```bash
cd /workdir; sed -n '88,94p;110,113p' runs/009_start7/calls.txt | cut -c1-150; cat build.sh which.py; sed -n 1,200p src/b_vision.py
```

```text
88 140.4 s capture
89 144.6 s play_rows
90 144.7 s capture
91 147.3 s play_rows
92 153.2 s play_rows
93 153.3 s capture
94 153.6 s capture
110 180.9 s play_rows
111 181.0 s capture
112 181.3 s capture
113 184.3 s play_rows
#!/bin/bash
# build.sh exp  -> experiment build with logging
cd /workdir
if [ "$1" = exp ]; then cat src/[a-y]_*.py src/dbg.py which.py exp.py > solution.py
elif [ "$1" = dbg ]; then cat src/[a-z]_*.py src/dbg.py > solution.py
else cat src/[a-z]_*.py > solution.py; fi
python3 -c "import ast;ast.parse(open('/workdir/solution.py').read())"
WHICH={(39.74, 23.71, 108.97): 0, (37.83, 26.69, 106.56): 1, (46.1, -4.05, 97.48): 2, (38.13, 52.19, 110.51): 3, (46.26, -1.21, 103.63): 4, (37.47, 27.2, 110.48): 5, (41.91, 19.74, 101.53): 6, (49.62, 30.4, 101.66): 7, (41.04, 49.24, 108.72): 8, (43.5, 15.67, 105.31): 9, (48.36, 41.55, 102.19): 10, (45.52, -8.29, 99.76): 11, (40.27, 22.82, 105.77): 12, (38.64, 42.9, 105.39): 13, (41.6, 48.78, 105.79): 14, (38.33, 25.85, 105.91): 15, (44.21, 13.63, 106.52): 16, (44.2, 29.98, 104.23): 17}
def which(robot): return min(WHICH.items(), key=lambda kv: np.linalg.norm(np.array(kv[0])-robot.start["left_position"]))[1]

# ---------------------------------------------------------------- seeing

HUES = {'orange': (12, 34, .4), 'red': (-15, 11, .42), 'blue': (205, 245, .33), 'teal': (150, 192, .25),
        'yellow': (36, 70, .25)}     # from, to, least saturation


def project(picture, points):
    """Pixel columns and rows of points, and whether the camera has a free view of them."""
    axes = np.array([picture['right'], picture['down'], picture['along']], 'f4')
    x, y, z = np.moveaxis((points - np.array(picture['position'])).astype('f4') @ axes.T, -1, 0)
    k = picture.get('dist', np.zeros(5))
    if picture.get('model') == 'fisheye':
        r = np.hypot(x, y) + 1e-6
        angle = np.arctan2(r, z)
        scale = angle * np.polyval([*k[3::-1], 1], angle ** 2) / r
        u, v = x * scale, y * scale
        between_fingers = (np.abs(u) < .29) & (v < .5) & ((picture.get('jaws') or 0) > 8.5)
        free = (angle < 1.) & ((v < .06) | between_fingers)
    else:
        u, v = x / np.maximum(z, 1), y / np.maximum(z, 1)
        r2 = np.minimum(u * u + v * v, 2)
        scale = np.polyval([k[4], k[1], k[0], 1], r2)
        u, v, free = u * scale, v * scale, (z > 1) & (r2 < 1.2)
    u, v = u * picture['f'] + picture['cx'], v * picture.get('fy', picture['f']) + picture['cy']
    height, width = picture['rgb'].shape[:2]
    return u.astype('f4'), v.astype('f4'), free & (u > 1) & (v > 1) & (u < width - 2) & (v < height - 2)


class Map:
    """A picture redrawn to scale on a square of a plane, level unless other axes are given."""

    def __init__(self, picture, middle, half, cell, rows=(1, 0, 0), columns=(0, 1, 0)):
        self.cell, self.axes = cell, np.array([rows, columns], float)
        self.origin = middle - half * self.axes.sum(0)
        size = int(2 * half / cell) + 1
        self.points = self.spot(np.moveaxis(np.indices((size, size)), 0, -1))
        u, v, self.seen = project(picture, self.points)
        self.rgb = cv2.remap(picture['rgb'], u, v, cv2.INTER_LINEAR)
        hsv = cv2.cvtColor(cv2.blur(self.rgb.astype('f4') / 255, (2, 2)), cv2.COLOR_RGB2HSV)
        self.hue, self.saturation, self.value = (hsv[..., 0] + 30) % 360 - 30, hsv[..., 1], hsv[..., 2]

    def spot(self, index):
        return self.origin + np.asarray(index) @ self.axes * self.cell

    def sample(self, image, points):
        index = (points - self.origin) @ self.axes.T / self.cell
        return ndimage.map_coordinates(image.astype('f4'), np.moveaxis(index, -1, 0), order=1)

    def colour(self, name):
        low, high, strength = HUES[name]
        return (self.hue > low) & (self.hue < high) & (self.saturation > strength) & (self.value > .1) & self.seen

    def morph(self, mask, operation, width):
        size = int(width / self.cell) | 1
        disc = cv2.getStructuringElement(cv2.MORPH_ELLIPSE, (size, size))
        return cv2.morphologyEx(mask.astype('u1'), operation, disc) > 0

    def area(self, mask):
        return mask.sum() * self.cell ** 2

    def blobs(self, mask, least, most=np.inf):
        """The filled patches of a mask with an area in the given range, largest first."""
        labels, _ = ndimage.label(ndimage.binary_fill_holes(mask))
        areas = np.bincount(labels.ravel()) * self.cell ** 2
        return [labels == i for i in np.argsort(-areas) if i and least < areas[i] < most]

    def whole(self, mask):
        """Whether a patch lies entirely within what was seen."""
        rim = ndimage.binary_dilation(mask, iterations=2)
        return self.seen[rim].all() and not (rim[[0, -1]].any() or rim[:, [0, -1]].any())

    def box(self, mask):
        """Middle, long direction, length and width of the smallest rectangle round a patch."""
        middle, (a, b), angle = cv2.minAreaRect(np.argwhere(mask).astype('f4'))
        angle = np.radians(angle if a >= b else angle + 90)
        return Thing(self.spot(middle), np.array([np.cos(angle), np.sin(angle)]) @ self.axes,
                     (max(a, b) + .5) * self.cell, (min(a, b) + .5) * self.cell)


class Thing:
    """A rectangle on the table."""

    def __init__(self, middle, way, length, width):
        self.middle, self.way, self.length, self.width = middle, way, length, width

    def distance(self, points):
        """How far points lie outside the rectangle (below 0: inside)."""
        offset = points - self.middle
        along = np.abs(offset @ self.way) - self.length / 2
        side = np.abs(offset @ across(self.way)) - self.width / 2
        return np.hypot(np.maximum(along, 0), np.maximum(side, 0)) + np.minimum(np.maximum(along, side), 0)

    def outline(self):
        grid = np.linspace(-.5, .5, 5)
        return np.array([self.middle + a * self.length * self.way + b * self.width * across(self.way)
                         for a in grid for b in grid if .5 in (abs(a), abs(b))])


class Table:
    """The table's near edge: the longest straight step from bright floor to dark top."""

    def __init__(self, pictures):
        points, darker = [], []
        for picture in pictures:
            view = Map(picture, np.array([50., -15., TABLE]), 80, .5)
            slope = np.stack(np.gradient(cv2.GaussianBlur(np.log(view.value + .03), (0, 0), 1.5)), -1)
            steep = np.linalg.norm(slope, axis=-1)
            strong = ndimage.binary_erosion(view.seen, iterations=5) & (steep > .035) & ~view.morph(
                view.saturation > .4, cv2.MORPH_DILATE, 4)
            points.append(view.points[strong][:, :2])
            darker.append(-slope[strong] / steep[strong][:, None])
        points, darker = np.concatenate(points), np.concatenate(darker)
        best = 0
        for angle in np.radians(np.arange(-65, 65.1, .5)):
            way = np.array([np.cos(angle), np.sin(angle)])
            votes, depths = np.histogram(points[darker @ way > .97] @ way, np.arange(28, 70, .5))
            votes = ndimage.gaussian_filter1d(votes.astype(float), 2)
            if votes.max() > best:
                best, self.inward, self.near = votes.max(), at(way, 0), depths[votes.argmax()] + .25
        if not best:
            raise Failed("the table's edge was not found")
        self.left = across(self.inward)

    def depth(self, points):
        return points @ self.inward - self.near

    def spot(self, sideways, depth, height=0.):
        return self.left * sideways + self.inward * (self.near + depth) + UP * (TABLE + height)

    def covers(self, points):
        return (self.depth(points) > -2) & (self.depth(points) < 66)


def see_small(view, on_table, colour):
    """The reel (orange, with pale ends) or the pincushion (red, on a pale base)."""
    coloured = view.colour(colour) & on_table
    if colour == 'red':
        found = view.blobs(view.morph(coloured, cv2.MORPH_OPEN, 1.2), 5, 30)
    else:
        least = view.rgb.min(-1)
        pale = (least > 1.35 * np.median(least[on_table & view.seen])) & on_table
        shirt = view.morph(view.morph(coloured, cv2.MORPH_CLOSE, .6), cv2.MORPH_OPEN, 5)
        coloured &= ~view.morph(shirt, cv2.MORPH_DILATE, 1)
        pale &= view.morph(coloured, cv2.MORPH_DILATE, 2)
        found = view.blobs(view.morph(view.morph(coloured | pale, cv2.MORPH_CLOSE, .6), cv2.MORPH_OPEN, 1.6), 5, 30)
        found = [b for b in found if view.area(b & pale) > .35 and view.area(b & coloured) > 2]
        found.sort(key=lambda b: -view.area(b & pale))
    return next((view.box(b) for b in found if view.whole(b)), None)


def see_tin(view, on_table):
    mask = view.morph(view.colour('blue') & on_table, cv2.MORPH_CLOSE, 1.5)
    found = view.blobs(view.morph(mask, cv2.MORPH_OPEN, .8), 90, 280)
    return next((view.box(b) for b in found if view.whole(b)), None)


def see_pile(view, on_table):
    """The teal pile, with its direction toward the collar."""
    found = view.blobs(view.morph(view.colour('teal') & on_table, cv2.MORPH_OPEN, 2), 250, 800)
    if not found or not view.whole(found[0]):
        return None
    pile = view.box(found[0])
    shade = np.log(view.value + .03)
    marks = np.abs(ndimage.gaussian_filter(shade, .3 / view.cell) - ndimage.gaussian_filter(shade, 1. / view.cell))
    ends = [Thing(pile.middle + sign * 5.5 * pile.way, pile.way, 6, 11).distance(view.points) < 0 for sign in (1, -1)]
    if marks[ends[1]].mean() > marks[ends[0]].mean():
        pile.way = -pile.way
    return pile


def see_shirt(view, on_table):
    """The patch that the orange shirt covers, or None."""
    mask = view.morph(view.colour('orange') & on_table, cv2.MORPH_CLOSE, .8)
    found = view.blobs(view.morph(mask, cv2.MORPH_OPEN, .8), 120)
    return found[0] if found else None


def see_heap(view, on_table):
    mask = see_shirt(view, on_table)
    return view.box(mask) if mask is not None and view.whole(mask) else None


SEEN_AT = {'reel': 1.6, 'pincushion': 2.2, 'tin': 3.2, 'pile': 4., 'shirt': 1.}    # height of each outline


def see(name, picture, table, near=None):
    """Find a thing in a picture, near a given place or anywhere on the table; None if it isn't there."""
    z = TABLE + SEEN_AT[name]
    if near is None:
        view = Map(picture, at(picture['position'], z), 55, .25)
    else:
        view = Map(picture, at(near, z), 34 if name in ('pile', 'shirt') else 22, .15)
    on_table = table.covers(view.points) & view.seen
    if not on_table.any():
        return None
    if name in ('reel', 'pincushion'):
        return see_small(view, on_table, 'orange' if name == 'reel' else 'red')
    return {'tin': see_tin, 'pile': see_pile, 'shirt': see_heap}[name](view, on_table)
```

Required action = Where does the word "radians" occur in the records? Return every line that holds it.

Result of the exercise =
        angle = np.radians(angle if a >= b else angle + 90)
        for angle in np.radians(np.arange(-65, 65.1, .5)):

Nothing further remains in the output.